Если мы их расстреляем, то одной проблемой будет меньше, полагает он.
Мы все больше дичаем. Три месяца назад никто не осмеливался произносить подобную фразу и даже думать об этом не хотел. К счастью, пока еще запрещено расстреливать пленных.
Несколько часов воскресного отдыха. Мимо нас на фронт маршируют батальоны. Они поют: «На родине, на родине мы свидимся опять». Я же думаю о многочисленных могилах героев. Как долго эти солдаты еще будут петь? Мимо проезжает генерал. Он стоит в автомобиле и отвечает на приветствия. Как-то странно и немного смешно все это выглядит, совсем не вписывается в картину этой взбаламученной и грязной местности. Вечером еще один свежий пехотный батальон следует из рейха на фронт. Судя по выговору, это баварцы. Во всяком случае, они поют песни об эдельвейсе.
За деревней на опушке леса стрекочет пулемет. Я полагаю, что это, скорее всего, учебная стрельба, так как русских войск поблизости быть не должно.

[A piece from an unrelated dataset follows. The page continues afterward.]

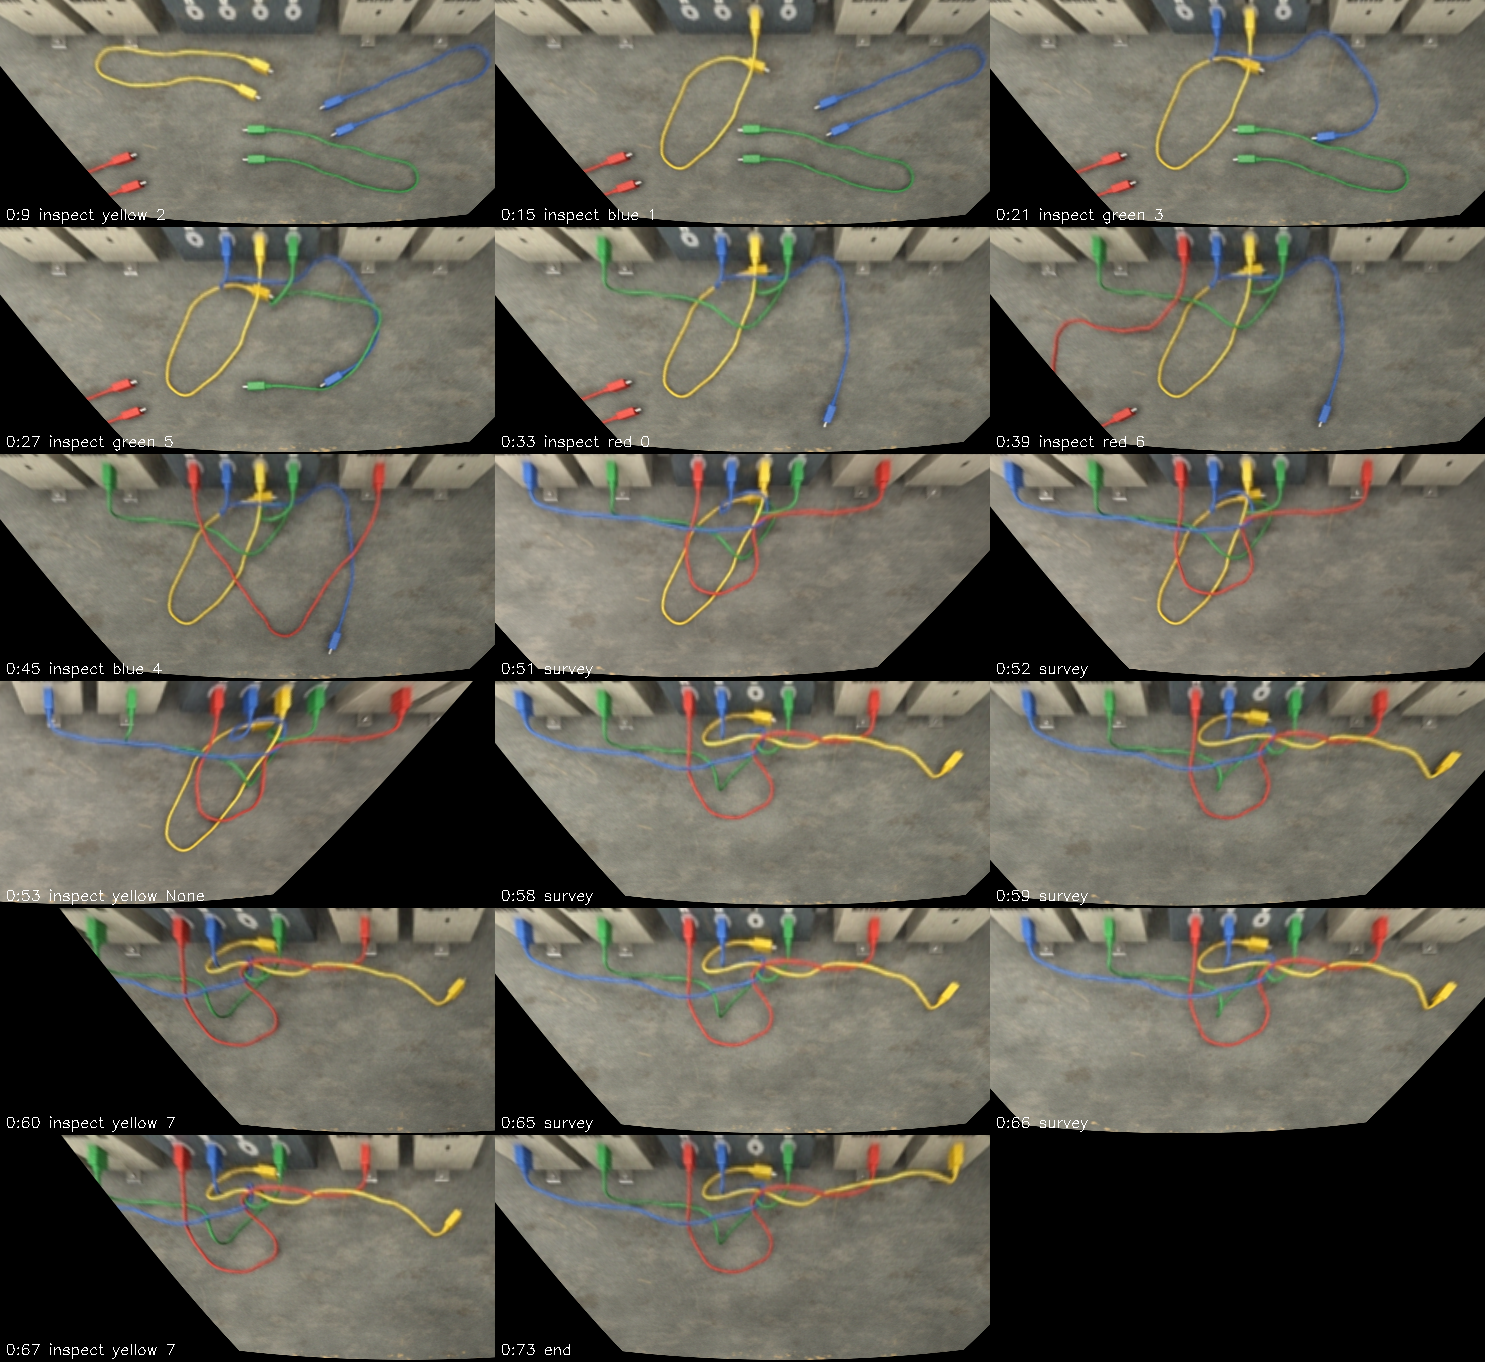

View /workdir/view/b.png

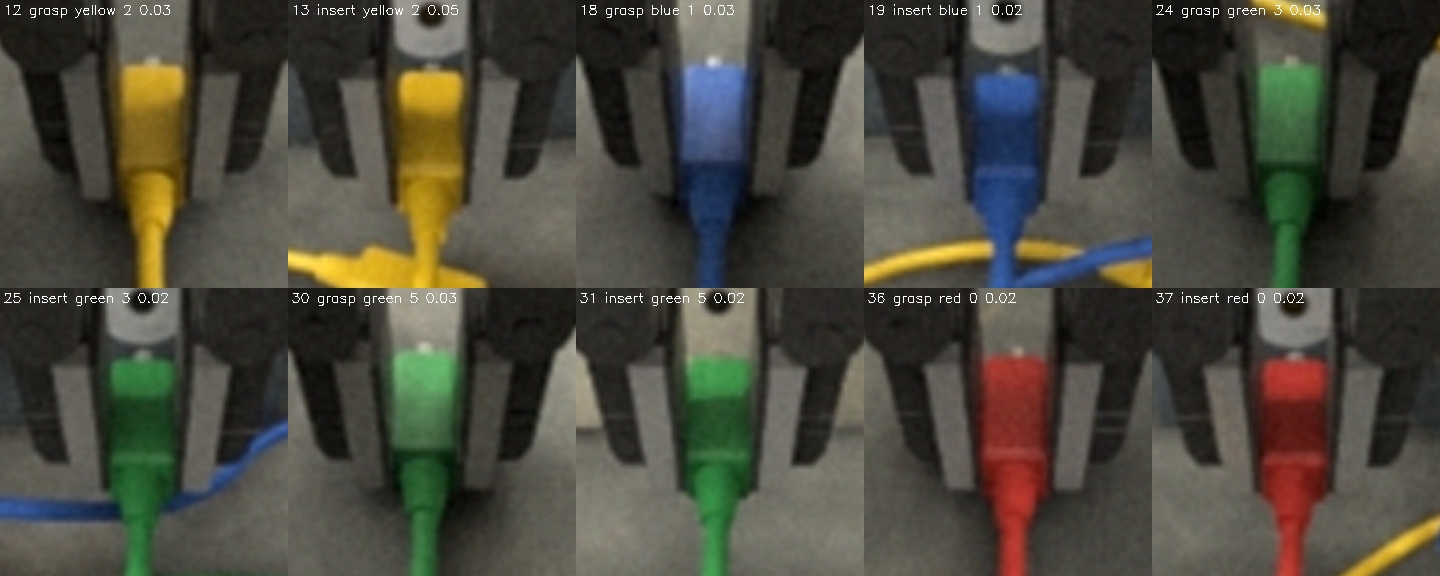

Неподалеку от одного из колхозов несколько дней назад погибли одиннадцать немецких солдат. Их имена я читаю на деревянных крестах. Самому младшему из них было 19 лет. Один из погибших был лейтенантом, такого же возраста, как и я. Другой был унтер-офицером, ему исполнилось 29 лет. На стальной каске до сих пор еще видны остатки мозга и черепных костей. Всего за четыре часа нашего марша я насчитал тридцать одну геройскую могилу. Фельдфебель Раймерс сказал, что впереди лежат двести раненых немецких солдат, из-за распутицы пока нет возможности доставить их в госпиталь.